Authorship and compilation. The text of the Bunda­hišn probably grew through different redactions, but it is impossible to say even approximately at what date the first compilation was made. There are several references to the conquering Arabs and their misrule and irre­ligion, suggesting a post-Islamic date, but it is not certain whether they are original or have been added to the work at some later stage. Most scholars subscribe to the view (expressed by Henning, p. 229) that it is “an original work on cosmology in which the scattered teachings of the Avesta were coordinated and brought into a system by an author who, living presumably towards the end of the Sassanian epoch, possessed an encyclopaedic knowledge of the Avestic literature,” and that the final chapters (XXXI to XXXVI) are a later addition. This author also had some knowledge of the Greek scientific literature that had reached Iran under the Sasanians. For example, the contents of chapter XXVIII bear a similarity to the Hippocratic treatise Peri hebdomádōn. Chapter II on astronomy manifests, besides nearly prehistoric views, an acquaintance with Greek and Indian science. In Henning’s words, “There is no doubt that the author of the Bundahishn knew perfectly well that the moon is nearer to the earth than the fixed stars; to say so, however, against the authority of scripture, would have branded him as a heretic.”

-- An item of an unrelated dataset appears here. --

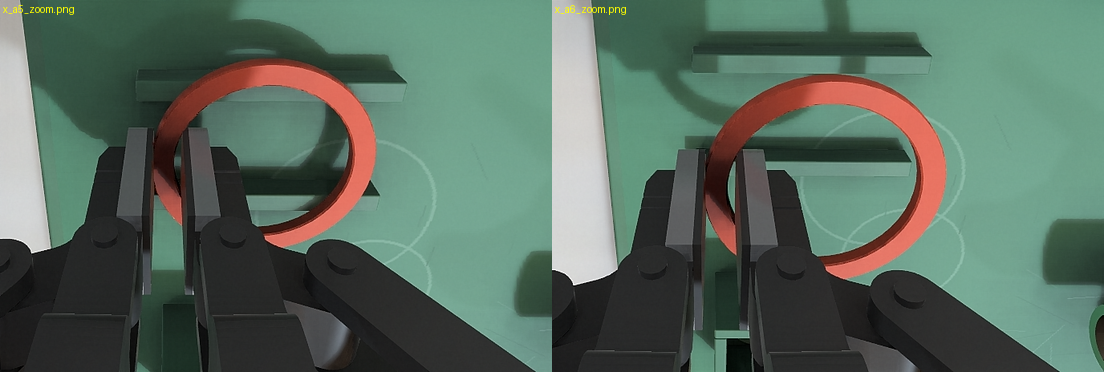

Among the authors of the last important redaction was evidently the priest who names himself among others at the end of the “family of the mobads” (chap. XXXV A) as “Farrbay, whom they call Jādagīh (son) of Ašwahišt.” His by-name (formerly read Dādagīh, which might mean “fact, situation,” cf. German Gegebenheit—an unlikely name or amended to Dād­weh) was perhaps an honorary title meaning “Apportionment,” recognizing the bearer of it as a godsend to his flock. He names, presumably as a contemporary (possibly even his uncle), Zādsprahm (son) of Juwānǰam, who is known as the author of a very similar compilation, the Wizīdagīhā ī Zādspram (Selections of Zādspram). From the dated Epistles of his elder brother Mānuščihr, written against his innovations in a matter of ritual purification, Zādspra(h)m is known to have been active about A.D. 880. Thus even this final redaction predates the beginnings of Neo-Persian litera­ture by almost a century. It was, though, nearly contemporary with the beginnings of Islamic science, particularly the several works on history, geography, and medicine written in Arabic (often by Persians) in the 3rd/9th century. Nevertheless these works appear to have had little influence on Farrbay.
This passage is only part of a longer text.